Print out a screenshot, actual size, of the panel containing the
updates-available icon. Show it to fifty people who've used computers
before but haven't seen Ubuntu before, individually, and ask them what
that particular icon means.

Out of those fifty people, how many people do you think will guess it
has anything to do with software updates? Two of them, perhaps? Three?

If your benchmark for of "those who do have proper icon observation
skills" covers only a tiny proportion of the target population, it's a
useless and disingenuous benchmark.

And again, it's not a problem with that particular icon design; it would
be a problem with any design at that size. It's a problem with trying to
convey a bureaucratic idea in a 2222-pixel space.

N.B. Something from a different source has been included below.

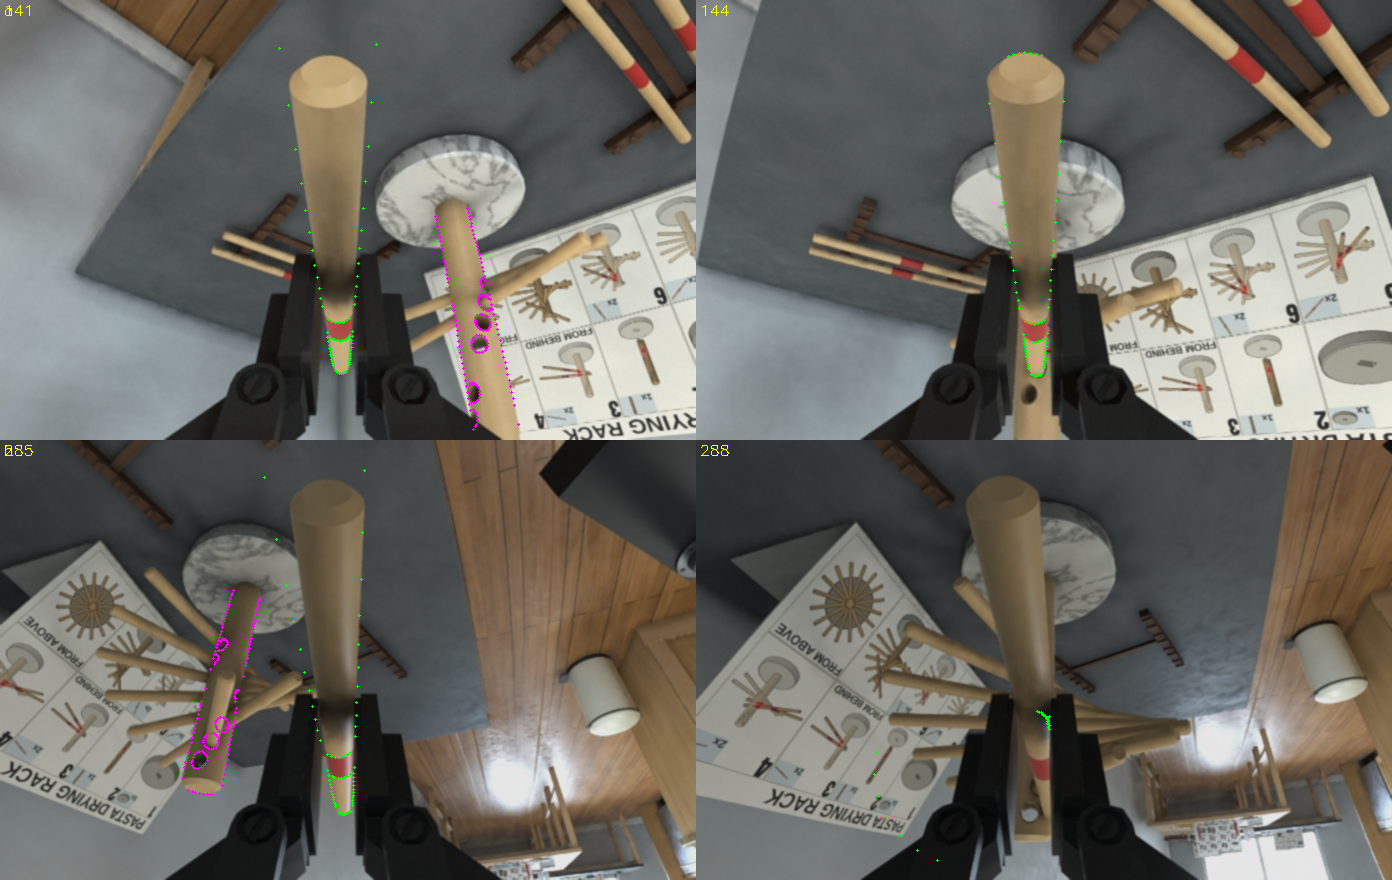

> Perhaps a persistent, dismissable notification would be good, though I
> understand this goes against the whole idea of the new notification
> system for Ubuntu.

Update Manager *is* a persistent, dismissable notification. The most
important difference, interaction-wise, between it and a persistent
notification bubble is that Update Manager doesn't float in front of
everything else you're doing.

> Anyway, I currently see the update-notifier approach being used for
> other GNOME applications like Evolution, which puts an icon in the
> notification area if you have new mail. If you're going to change this
> behaviour to make update-manager pop up on its own, why not do a
> complete job and change Evolution to steal focus when you have new
> mail? (That, and every other application which uses this approach)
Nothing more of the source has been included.